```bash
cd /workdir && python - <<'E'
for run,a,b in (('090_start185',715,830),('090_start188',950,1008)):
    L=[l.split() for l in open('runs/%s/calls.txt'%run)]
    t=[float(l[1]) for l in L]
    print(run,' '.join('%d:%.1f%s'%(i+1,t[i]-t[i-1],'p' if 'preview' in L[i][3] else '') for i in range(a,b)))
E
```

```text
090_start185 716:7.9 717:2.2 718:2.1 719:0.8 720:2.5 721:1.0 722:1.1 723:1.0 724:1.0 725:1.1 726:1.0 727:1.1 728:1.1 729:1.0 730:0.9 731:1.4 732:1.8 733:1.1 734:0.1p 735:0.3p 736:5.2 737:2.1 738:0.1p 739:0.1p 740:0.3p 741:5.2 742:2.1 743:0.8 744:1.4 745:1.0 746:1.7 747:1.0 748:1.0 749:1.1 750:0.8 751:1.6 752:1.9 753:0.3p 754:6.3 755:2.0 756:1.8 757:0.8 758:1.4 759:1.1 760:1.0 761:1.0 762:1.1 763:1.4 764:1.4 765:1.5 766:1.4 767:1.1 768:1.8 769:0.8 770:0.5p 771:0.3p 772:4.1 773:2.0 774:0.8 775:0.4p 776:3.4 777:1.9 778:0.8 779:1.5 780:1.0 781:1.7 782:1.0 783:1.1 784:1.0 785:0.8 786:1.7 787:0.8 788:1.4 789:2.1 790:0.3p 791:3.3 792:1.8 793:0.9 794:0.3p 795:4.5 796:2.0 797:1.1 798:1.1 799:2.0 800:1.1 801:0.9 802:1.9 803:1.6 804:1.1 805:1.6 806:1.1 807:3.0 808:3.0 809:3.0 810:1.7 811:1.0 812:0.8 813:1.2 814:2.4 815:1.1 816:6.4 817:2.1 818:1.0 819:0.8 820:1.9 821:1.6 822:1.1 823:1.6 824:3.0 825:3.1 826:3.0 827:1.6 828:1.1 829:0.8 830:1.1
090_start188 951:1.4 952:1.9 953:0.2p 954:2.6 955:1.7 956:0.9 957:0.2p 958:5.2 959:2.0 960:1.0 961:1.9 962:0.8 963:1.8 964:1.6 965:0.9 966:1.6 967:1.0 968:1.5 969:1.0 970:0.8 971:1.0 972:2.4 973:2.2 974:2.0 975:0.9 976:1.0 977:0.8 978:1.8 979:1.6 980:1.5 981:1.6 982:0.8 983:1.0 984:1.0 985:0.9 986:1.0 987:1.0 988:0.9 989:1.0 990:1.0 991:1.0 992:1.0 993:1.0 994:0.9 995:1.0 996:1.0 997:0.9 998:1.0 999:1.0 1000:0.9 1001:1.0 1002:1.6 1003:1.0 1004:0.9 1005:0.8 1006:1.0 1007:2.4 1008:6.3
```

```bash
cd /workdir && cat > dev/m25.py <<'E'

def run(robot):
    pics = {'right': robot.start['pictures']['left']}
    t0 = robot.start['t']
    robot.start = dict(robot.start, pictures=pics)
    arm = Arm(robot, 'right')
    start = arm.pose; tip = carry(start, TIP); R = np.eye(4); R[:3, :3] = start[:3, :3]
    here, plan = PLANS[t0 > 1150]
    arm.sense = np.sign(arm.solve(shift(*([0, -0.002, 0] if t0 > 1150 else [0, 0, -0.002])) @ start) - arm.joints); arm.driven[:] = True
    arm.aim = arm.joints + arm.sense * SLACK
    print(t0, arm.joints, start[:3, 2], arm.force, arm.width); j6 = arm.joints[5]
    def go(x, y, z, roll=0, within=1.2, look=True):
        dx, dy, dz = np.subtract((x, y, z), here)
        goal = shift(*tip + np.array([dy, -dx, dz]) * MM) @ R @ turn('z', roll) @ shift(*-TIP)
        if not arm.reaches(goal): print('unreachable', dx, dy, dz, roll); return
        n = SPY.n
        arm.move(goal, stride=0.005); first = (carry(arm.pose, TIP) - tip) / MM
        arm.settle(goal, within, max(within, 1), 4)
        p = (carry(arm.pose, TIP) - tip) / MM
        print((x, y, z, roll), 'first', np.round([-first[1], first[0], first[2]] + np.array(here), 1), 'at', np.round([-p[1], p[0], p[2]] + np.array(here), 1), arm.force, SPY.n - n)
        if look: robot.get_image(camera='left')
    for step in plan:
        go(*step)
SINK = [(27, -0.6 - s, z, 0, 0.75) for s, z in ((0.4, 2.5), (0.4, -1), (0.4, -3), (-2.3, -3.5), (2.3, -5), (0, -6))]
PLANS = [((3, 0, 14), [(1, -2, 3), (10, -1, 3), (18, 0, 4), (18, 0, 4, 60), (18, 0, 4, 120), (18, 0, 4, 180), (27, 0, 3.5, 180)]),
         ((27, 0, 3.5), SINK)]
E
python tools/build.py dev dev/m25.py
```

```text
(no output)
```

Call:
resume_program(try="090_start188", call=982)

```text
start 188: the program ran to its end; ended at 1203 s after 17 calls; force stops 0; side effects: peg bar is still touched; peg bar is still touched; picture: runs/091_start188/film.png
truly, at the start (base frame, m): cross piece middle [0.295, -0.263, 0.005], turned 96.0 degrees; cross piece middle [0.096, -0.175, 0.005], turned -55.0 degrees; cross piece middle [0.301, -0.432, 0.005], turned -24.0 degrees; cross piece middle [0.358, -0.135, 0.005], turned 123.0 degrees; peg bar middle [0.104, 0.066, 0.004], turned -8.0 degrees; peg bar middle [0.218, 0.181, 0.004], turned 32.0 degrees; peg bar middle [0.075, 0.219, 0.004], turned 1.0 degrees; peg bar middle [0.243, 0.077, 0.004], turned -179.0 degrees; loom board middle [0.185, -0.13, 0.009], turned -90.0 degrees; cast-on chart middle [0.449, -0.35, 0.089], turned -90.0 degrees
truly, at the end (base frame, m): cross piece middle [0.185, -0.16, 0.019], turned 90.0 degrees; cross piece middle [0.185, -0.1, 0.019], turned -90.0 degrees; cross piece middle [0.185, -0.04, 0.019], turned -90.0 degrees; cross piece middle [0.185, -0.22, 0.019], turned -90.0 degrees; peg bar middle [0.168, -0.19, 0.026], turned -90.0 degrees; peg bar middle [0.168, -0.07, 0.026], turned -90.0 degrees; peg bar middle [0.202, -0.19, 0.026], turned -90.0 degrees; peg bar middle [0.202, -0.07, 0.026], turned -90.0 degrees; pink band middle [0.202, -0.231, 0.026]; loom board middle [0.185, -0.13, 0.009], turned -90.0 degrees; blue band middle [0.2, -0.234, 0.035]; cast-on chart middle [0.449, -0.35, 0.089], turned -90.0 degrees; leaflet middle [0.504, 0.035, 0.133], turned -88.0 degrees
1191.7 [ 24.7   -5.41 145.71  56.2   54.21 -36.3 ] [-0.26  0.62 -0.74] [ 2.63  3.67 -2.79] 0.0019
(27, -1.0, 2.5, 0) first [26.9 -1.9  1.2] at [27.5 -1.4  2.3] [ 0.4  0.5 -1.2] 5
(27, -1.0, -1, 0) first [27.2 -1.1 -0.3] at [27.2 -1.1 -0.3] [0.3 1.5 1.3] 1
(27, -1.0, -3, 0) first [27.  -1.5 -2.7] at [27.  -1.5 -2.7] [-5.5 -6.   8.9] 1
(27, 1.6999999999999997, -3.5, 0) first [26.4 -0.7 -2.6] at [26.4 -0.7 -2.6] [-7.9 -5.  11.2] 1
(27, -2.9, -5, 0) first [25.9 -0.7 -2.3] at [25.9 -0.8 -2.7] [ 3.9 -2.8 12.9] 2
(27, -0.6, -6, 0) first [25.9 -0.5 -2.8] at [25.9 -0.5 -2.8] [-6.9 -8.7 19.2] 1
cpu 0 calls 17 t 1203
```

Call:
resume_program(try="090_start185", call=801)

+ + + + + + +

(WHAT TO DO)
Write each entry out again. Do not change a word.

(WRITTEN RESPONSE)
```bash
cd /workdir && python - <<'E'
for run,a,b in (('090_start185',715,830),('090_start188',950,1008)):
    L=[l.split() for l in open('runs/%s/calls.txt'%run)]
    t=[float(l[1]) for l in L]
    print(run,' '.join('%d:%.1f%s'%(i+1,t[i]-t[i-1],'p' if 'preview' in L[i][3] else '') for i in range(a,b)))
E
```

```text
090_start185 716:7.9 717:2.2 718:2.1 719:0.8 720:2.5 721:1.0 722:1.1 723:1.0 724:1.0 725:1.1 726:1.0 727:1.1 728:1.1 729:1.0 730:0.9 731:1.4 732:1.8 733:1.1 734:0.1p 735:0.3p 736:5.2 737:2.1 738:0.1p 739:0.1p 740:0.3p 741:5.2 742:2.1 743:0.8 744:1.4 745:1.0 746:1.7 747:1.0 748:1.0 749:1.1 750:0.8 751:1.6 752:1.9 753:0.3p 754:6.3 755:2.0 756:1.8 757:0.8 758:1.4 759:1.1 760:1.0 761:1.0 762:1.1 763:1.4 764:1.4 765:1.5 766:1.4 767:1.1 768:1.8 769:0.8 770:0.5p 771:0.3p 772:4.1 773:2.0 774:0.8 775:0.4p 776:3.4 777:1.9 778:0.8 779:1.5 780:1.0 781:1.7 782:1.0 783:1.1 784:1.0 785:0.8 786:1.7 787:0.8 788:1.4 789:2.1 790:0.3p 791:3.3 792:1.8 793:0.9 794:0.3p 795:4.5 796:2.0 797:1.1 798:1.1 799:2.0 800:1.1 801:0.9 802:1.9 803:1.6 804:1.1 805:1.6 806:1.1 807:3.0 808:3.0 809:3.0 810:1.7 811:1.0 812:0.8 813:1.2 814:2.4 815:1.1 816:6.4 817:2.1 818:1.0 819:0.8 820:1.9 821:1.6 822:1.1 823:1.6 824:3.0 825:3.1 826:3.0 827:1.6 828:1.1 829:0.8 830:1.1
090_start188 951:1.4 952:1.9 953:0.2p 954:2.6 955:1.7 956:0.9 957:0.2p 958:5.2 959:2.0 960:1.0 961:1.9 962:0.8 963:1.8 964:1.6 965:0.9 966:1.6 967:1.0 968:1.5 969:1.0 970:0.8 971:1.0 972:2.4 973:2.2 974:2.0 975:0.9 976:1.0 977:0.8 978:1.8 979:1.6 980:1.5 981:1.6 982:0.8 983:1.0 984:1.0 985:0.9 986:1.0 987:1.0 988:0.9 989:1.0 990:1.0 991:1.0 992:1.0 993:1.0 994:0.9 995:1.0 996:1.0 997:0.9 998:1.0 999:1.0 1000:0.9 1001:1.0 1002:1.6 1003:1.0 1004:0.9 1005:0.8 1006:1.0 1007:2.4 1008:6.3
```

```bash
cd /workdir && cat > dev/m25.py <<'E'

def run(robot):
    pics = {'right': robot.start['pictures']['left']}
    t0 = robot.start['t']
    robot.start = dict(robot.start, pictures=pics)
    arm = Arm(robot, 'right')
    start = arm.pose; tip = carry(start, TIP); R = np.eye(4); R[:3, :3] = start[:3, :3]
    here, plan = PLANS[t0 > 1150]
    arm.sense = np.sign(arm.solve(shift(*([0, -0.002, 0] if t0 > 1150 else [0, 0, -0.002])) @ start) - arm.joints); arm.driven[:] = True
    arm.aim = arm.joints + arm.sense * SLACK
    print(t0, arm.joints, start[:3, 2], arm.force, arm.width); j6 = arm.joints[5]
    def go(x, y, z, roll=0, within=1.2, look=True):
        dx, dy, dz = np.subtract((x, y, z), here)
        goal = shift(*tip + np.array([dy, -dx, dz]) * MM) @ R @ turn('z', roll) @ shift(*-TIP)
        if not arm.reaches(goal): print('unreachable', dx, dy, dz, roll); return
        n = SPY.n
        arm.move(goal, stride=0.005); first = (carry(arm.pose, TIP) - tip) / MM
        arm.settle(goal, within, max(within, 1), 4)
        p = (carry(arm.pose, TIP) - tip) / MM
        print((x, y, z, roll), 'first', np.round([-first[1], first[0], first[2]] + np.array(here), 1), 'at', np.round([-p[1], p[0], p[2]] + np.array(here), 1), arm.force, SPY.n - n)
        if look: robot.get_image(camera='left')
    for step in plan:
        go(*step)
SINK = [(27, -0.6 - s, z, 0, 0.75) for s, z in ((0.4, 2.5), (0.4, -1), (0.4, -3), (-2.3, -3.5), (2.3, -5), (0, -6))]
PLANS = [((3, 0, 14), [(1, -2, 3), (10, -1, 3), (18, 0, 4), (18, 0, 4, 60), (18, 0, 4, 120), (18, 0, 4, 180), (27, 0, 3.5, 180)]),
         ((27, 0, 3.5), SINK)]
E
python tools/build.py dev dev/m25.py
```

```text
(no output)
```

Call:
resume_program(try="090_start188", call=982)

```text
start 188: the program ran to its end; ended at 1203 s after 17 calls; force stops 0; side effects: peg bar is still touched; peg bar is still touched; picture: runs/091_start188/film.png
truly, at the start (base frame, m): cross piece middle [0.295, -0.263, 0.005], turned 96.0 degrees; cross piece middle [0.096, -0.175, 0.005], turned -55.0 degrees; cross piece middle [0.301, -0.432, 0.005], turned -24.0 degrees; cross piece middle [0.358, -0.135, 0.005], turned 123.0 degrees; peg bar middle [0.104, 0.066, 0.004], turned -8.0 degrees; peg bar middle [0.218, 0.181, 0.004], turned 32.0 degrees; peg bar middle [0.075, 0.219, 0.004], turned 1.0 degrees; peg bar middle [0.243, 0.077, 0.004], turned -179.0 degrees; loom board middle [0.185, -0.13, 0.009], turned -90.0 degrees; cast-on chart middle [0.449, -0.35, 0.089], turned -90.0 degrees
truly, at the end (base frame, m): cross piece middle [0.185, -0.16, 0.019], turned 90.0 degrees; cross piece middle [0.185, -0.1, 0.019], turned -90.0 degrees; cross piece middle [0.185, -0.04, 0.019], turned -90.0 degrees; cross piece middle [0.185, -0.22, 0.019], turned -90.0 degrees; peg bar middle [0.168, -0.19, 0.026], turned -90.0 degrees; peg bar middle [0.168, -0.07, 0.026], turned -90.0 degrees; peg bar middle [0.202, -0.19, 0.026], turned -90.0 degrees; peg bar middle [0.202, -0.07, 0.026], turned -90.0 degrees; pink band middle [0.202, -0.231, 0.026]; loom board middle [0.185, -0.13, 0.009], turned -90.0 degrees; blue band middle [0.2, -0.234, 0.035]; cast-on chart middle [0.449, -0.35, 0.089], turned -90.0 degrees; leaflet middle [0.504, 0.035, 0.133], turned -88.0 degrees
1191.7 [ 24.7   -5.41 145.71  56.2   54.21 -36.3 ] [-0.26  0.62 -0.74] [ 2.63  3.67 -2.79] 0.0019
(27, -1.0, 2.5, 0) first [26.9 -1.9  1.2] at [27.5 -1.4  2.3] [ 0.4  0.5 -1.2] 5
(27, -1.0, -1, 0) first [27.2 -1.1 -0.3] at [27.2 -1.1 -0.3] [0.3 1.5 1.3] 1
(27, -1.0, -3, 0) first [27.  -1.5 -2.7] at [27.  -1.5 -2.7] [-5.5 -6.   8.9] 1
(27, 1.6999999999999997, -3.5, 0) first [26.4 -0.7 -2.6] at [26.4 -0.7 -2.6] [-7.9 -5.  11.2] 1
(27, -2.9, -5, 0) first [25.9 -0.7 -2.3] at [25.9 -0.8 -2.7] [ 3.9 -2.8 12.9] 2
(27, -0.6, -6, 0) first [25.9 -0.5 -2.8] at [25.9 -0.5 -2.8] [-6.9 -8.7 19.2] 1
cpu 0 calls 17 t 1203
```

Call:
resume_program(try="090_start185", call=801)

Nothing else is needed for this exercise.